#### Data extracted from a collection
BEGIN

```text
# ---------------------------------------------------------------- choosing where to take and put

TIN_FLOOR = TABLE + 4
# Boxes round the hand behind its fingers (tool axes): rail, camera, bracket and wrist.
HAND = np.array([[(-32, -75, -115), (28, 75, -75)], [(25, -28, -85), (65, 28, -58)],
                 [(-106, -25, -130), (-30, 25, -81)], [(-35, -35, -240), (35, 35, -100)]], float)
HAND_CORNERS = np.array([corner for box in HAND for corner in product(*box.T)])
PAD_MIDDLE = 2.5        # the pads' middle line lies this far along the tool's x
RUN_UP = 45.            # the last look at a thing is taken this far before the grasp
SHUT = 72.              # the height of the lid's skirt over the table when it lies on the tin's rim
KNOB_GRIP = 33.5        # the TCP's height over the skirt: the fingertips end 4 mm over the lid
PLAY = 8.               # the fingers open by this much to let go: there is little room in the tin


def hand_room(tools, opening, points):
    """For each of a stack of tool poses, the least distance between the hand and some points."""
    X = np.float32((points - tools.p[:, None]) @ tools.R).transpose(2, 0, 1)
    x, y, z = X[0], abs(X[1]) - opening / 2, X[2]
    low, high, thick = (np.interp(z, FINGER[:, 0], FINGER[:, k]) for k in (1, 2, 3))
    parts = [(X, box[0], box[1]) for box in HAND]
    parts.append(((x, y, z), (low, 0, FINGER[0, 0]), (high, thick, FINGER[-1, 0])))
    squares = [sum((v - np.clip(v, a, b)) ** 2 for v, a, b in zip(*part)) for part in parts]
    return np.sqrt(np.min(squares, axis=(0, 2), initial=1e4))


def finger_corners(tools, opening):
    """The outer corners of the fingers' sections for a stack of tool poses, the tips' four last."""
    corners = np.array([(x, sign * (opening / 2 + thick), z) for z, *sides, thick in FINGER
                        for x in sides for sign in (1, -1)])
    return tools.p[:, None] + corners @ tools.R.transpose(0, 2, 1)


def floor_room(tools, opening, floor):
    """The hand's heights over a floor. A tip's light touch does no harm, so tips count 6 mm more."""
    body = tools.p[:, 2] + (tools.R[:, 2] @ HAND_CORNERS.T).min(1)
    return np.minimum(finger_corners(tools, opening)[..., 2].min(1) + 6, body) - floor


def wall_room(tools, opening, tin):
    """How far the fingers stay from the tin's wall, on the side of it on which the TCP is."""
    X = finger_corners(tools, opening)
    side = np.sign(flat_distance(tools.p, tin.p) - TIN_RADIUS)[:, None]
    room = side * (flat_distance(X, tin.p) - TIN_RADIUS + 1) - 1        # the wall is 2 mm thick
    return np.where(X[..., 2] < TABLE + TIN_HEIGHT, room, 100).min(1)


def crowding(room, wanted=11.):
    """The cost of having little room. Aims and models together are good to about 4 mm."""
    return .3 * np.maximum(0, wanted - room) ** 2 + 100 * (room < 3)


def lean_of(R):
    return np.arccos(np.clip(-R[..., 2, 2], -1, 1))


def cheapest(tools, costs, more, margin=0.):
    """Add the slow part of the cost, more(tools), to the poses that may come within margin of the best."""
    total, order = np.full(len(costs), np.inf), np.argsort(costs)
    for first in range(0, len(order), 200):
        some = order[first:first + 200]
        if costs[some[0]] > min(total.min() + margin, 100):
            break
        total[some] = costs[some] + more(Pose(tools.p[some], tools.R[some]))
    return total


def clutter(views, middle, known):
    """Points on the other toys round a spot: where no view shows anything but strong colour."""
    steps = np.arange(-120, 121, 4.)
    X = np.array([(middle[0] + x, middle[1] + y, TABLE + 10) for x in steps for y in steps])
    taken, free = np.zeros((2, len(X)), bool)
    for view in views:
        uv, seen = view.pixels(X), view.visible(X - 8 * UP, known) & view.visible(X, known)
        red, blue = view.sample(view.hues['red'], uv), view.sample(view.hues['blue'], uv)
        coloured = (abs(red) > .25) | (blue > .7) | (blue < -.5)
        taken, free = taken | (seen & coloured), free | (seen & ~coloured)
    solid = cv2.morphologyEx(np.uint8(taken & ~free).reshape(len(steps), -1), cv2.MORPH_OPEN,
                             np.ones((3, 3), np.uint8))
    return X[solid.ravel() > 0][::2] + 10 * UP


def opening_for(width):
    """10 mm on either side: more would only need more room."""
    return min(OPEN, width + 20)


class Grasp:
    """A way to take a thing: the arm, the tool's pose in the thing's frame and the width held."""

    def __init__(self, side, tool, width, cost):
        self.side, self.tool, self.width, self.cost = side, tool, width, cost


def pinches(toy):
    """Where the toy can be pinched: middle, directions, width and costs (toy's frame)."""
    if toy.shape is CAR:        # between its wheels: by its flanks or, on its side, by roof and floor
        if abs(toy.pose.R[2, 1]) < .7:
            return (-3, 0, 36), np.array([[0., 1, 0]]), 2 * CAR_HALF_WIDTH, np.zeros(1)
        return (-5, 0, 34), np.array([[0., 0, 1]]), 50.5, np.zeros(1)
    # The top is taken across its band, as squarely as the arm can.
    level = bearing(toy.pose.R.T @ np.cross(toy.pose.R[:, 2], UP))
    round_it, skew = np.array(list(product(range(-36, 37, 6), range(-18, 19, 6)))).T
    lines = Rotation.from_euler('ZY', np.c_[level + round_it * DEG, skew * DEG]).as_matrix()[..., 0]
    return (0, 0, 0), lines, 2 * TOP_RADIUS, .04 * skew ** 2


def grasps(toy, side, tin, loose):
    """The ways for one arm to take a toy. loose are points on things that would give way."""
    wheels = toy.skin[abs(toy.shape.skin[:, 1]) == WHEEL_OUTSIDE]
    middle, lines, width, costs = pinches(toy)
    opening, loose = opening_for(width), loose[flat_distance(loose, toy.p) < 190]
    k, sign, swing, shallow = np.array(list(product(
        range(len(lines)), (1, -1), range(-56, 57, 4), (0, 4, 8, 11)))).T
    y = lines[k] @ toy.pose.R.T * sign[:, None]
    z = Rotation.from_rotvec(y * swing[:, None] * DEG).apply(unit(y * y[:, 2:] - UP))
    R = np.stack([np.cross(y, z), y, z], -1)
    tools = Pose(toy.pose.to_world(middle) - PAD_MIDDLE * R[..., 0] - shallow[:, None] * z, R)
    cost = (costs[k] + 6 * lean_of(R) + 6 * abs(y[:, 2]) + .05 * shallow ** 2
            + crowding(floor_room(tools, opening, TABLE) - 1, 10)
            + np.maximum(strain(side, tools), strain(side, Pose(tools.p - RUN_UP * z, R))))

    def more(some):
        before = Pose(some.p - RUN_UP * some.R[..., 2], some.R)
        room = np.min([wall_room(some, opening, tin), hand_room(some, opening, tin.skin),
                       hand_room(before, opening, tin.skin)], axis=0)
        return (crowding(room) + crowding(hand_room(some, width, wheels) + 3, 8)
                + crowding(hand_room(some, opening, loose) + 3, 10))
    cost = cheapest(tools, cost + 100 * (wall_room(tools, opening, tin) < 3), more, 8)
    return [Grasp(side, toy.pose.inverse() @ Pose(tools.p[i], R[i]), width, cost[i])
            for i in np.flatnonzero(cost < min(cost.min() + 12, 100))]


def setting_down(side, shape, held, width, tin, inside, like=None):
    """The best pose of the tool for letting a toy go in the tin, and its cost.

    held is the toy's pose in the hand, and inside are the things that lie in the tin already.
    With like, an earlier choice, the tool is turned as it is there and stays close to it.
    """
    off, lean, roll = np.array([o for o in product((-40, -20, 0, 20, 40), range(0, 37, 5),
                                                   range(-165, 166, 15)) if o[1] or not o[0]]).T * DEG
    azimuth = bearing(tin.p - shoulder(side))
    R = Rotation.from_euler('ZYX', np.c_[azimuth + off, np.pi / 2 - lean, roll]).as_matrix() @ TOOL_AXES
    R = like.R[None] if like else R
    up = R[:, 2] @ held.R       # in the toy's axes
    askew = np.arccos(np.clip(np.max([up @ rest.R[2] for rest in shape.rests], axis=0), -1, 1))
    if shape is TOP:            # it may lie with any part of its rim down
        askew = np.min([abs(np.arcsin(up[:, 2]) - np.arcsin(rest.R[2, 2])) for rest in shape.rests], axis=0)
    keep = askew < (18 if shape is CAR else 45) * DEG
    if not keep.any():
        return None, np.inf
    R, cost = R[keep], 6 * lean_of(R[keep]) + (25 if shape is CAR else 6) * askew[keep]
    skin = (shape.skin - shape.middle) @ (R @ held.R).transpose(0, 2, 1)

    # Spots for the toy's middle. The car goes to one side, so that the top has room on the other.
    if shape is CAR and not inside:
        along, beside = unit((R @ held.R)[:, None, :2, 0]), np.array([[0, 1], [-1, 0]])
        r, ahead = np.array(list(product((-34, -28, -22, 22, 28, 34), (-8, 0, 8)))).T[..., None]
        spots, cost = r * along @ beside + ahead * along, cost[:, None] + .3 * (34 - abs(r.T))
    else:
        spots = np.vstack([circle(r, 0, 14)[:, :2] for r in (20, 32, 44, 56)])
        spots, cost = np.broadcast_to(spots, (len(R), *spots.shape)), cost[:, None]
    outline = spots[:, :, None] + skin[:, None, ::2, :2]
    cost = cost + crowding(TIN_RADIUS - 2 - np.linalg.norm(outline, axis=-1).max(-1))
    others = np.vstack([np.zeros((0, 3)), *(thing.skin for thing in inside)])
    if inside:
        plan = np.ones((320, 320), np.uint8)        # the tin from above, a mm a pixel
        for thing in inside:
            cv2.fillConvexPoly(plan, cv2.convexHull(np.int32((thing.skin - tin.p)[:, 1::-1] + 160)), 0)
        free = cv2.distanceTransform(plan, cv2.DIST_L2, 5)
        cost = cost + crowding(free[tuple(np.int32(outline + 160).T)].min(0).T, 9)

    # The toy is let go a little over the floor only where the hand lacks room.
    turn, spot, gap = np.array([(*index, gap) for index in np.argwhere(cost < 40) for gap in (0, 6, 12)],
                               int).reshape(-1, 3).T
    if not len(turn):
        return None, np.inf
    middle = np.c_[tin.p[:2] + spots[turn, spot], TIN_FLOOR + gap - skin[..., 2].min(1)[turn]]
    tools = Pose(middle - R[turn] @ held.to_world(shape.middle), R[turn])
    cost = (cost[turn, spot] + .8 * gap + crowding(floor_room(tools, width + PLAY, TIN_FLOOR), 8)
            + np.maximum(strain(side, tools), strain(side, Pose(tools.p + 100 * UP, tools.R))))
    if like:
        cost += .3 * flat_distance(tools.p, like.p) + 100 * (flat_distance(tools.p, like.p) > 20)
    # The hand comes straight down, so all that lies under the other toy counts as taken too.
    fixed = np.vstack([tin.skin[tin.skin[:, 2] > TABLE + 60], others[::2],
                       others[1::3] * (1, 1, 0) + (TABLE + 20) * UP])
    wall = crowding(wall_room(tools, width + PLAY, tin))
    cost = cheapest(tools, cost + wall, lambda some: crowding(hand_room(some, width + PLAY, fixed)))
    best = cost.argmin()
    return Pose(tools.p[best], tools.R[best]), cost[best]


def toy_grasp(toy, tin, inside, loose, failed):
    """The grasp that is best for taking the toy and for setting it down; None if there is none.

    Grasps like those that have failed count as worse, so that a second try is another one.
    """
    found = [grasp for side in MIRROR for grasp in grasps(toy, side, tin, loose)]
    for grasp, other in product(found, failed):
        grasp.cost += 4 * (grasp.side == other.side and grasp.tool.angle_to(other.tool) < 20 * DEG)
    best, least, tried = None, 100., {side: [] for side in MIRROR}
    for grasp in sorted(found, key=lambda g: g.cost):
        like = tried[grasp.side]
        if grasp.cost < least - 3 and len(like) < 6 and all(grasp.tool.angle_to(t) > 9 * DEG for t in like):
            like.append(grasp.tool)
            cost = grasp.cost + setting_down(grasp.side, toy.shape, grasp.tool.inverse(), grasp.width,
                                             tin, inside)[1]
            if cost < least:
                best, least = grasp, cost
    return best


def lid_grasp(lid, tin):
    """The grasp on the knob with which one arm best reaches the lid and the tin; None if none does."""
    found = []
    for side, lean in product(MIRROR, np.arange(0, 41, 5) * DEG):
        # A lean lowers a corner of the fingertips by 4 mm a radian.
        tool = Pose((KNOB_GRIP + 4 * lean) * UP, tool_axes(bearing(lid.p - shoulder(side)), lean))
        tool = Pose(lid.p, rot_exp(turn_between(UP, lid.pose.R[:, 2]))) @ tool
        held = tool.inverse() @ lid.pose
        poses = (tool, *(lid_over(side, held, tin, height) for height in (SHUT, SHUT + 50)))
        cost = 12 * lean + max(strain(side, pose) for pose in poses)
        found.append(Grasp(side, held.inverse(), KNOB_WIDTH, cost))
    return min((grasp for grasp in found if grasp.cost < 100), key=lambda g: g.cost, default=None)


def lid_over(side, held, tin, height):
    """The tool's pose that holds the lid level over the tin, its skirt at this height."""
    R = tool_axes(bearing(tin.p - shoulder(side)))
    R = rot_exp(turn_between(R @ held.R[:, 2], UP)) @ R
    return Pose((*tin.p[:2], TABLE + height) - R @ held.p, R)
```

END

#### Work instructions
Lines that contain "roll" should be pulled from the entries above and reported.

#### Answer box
    off, lean, roll = np.array([o for o in product((-40, -20, 0, 20, 40), range(0, 37, 5),
    R = Rotation.from_euler('ZYX', np.c_[azimuth + off, np.pi / 2 - lean, roll]).as_matrix() @ TOOL_AXES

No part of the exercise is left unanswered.